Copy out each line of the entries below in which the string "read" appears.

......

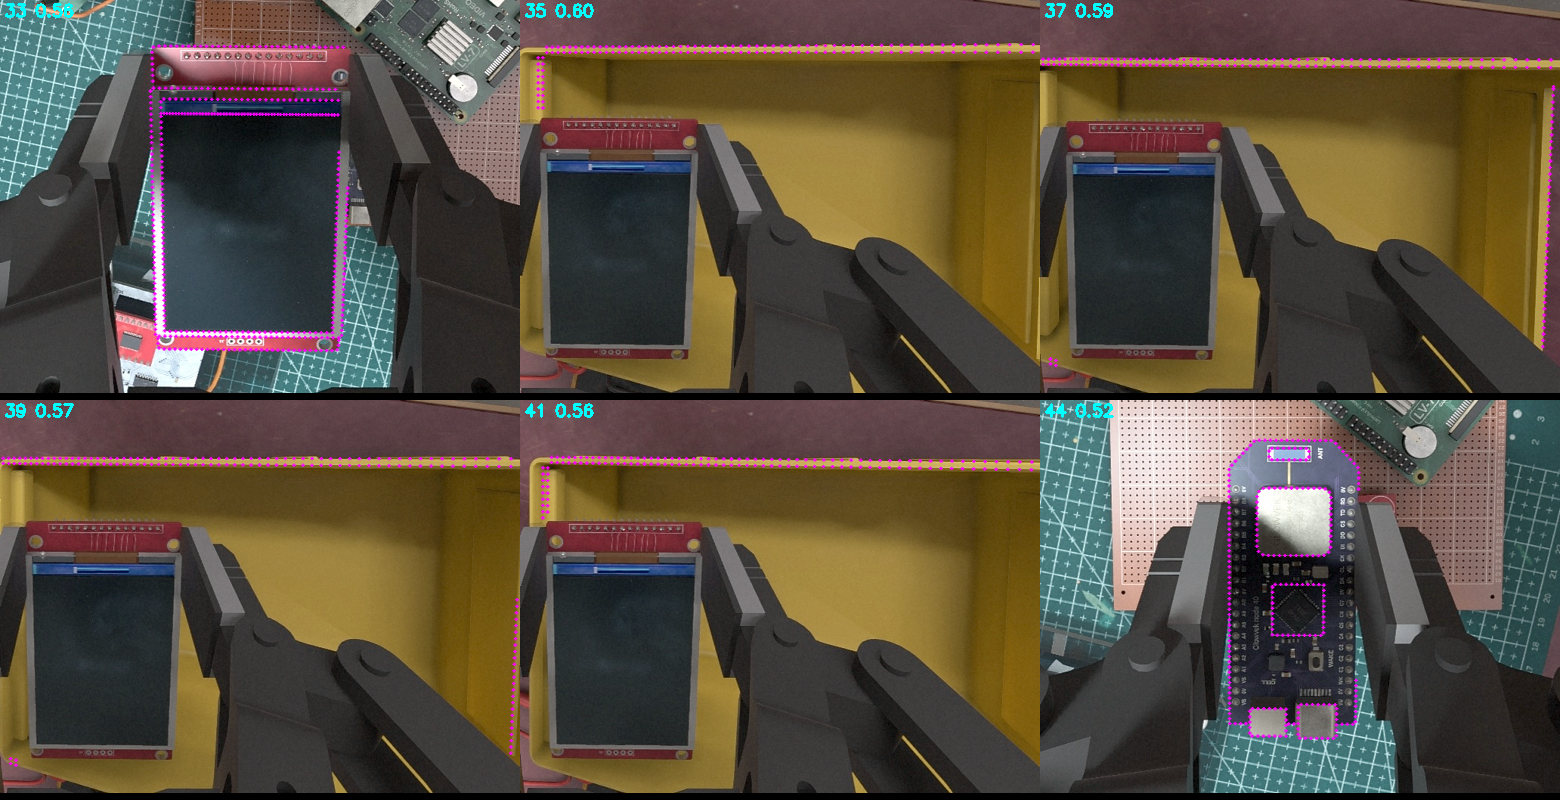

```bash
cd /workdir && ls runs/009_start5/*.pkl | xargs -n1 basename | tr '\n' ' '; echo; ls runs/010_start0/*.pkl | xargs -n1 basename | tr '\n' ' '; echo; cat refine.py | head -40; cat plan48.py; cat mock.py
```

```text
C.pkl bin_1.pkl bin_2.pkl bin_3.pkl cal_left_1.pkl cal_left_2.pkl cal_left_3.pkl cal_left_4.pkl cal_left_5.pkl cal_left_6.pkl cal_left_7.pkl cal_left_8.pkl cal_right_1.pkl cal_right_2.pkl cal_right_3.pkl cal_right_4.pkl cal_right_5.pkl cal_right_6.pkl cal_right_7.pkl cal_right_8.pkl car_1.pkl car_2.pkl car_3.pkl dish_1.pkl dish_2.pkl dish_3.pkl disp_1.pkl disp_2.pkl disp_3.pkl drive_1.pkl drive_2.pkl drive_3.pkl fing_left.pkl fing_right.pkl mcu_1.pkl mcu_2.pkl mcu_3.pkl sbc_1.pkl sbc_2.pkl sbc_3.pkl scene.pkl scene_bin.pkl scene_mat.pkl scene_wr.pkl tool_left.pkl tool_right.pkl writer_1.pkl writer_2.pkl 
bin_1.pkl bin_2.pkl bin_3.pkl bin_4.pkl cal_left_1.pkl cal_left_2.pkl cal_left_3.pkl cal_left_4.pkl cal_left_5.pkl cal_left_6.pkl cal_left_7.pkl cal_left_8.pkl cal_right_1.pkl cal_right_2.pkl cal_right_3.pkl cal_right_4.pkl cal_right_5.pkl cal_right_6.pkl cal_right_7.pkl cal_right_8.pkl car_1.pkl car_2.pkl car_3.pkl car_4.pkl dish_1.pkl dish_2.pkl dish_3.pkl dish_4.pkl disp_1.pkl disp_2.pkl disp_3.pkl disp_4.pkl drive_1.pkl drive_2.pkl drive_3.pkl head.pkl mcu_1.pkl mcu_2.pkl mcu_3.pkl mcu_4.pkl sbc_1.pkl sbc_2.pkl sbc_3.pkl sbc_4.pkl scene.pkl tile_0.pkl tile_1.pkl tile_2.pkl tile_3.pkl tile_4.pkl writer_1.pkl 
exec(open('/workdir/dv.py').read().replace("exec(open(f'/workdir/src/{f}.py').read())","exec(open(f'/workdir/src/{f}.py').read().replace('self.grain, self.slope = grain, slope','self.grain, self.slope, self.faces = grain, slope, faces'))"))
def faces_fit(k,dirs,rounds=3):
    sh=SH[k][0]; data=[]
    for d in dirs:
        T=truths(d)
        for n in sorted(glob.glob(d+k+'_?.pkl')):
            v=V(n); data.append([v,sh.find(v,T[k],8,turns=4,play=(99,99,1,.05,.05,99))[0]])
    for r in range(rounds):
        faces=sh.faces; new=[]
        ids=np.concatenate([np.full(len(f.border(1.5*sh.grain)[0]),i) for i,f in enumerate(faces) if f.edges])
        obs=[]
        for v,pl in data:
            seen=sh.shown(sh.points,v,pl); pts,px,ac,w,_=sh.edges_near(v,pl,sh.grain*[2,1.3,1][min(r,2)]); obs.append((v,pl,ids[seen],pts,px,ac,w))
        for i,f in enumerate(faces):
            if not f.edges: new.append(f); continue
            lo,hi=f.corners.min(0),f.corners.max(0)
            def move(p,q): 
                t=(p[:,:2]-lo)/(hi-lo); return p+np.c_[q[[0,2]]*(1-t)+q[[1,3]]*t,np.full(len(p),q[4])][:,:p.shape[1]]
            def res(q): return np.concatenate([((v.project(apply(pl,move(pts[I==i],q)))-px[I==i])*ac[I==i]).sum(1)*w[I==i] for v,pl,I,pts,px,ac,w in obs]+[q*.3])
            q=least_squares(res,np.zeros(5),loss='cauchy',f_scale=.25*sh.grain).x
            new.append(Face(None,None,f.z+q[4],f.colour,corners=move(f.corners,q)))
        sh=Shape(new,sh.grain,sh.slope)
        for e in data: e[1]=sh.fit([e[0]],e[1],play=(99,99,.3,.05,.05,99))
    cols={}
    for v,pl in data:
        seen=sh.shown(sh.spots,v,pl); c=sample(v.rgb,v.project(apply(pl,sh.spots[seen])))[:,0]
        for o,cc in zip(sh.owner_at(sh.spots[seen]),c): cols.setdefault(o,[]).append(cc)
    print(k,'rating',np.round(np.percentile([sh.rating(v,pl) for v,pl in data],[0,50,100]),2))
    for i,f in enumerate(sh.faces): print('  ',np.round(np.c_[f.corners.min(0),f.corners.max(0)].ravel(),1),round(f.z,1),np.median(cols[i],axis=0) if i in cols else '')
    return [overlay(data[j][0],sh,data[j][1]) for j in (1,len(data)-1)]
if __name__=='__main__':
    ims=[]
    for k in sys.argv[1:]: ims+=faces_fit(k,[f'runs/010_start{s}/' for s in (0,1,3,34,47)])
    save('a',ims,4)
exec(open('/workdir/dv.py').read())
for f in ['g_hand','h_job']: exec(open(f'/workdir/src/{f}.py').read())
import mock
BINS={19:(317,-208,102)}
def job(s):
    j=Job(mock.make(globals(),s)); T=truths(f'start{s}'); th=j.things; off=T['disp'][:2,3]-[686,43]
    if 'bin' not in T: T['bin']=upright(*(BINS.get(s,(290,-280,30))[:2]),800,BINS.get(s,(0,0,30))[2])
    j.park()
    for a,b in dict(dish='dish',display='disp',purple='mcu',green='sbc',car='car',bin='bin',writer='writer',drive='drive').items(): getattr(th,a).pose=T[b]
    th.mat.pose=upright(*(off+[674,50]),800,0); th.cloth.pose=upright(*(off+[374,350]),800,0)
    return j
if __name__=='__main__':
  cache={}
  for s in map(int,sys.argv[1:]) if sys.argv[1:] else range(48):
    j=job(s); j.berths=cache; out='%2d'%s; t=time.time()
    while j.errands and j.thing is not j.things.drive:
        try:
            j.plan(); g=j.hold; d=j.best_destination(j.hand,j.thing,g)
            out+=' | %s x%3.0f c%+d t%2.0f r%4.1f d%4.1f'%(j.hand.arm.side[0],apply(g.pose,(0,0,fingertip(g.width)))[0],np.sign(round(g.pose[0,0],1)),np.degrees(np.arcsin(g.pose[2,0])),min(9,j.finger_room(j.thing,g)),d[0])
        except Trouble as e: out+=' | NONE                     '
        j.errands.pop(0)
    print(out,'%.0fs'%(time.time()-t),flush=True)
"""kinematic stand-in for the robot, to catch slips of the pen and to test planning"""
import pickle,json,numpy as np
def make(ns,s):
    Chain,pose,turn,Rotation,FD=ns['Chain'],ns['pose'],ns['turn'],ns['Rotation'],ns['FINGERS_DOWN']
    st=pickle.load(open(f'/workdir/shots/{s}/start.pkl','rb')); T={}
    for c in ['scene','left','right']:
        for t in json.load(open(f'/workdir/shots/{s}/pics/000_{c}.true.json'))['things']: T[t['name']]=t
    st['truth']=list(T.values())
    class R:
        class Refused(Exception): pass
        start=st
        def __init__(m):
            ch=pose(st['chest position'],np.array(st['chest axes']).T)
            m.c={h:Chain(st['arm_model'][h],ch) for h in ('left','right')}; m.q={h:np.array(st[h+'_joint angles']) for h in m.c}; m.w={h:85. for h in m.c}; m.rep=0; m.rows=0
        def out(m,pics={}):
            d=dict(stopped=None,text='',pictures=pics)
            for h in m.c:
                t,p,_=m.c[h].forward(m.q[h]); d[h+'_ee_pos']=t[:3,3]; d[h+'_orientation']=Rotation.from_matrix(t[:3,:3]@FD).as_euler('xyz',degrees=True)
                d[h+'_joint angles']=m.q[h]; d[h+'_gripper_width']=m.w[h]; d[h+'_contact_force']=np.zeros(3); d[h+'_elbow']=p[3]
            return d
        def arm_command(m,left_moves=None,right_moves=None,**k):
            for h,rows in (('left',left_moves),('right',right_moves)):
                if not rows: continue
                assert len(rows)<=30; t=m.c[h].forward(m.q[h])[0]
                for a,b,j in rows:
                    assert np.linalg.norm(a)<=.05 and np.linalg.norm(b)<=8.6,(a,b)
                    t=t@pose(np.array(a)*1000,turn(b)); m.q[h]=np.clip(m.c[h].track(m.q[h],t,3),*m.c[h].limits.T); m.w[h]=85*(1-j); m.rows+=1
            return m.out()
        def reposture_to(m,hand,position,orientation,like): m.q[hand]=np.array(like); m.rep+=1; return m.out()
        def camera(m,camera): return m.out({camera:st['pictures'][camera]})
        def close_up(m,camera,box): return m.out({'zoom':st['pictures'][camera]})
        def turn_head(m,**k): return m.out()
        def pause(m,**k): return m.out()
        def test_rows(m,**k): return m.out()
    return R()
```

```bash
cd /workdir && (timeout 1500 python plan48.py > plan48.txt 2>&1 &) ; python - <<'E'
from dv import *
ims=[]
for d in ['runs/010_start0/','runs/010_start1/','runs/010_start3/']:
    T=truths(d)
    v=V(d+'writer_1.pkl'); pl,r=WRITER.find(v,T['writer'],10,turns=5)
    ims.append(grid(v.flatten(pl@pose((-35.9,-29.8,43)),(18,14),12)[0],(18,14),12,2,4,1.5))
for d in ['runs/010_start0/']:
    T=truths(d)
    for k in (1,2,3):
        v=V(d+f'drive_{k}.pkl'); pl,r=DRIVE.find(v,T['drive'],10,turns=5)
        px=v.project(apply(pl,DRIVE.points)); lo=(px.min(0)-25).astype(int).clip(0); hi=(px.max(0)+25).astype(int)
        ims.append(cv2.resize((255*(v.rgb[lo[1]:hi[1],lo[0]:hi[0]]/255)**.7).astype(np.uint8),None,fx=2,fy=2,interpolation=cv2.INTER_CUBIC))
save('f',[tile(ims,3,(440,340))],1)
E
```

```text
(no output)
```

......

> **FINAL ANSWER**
exec(open('/workdir/dv.py').read().replace("exec(open(f'/workdir/src/{f}.py').read())","exec(open(f'/workdir/src/{f}.py').read().replace('self.grain, self.slope = grain, slope','self.grain, self.slope, self.faces = grain, slope, faces'))"))
exec(open('/workdir/dv.py').read())
for f in ['g_hand','h_job']: exec(open(f'/workdir/src/{f}.py').read())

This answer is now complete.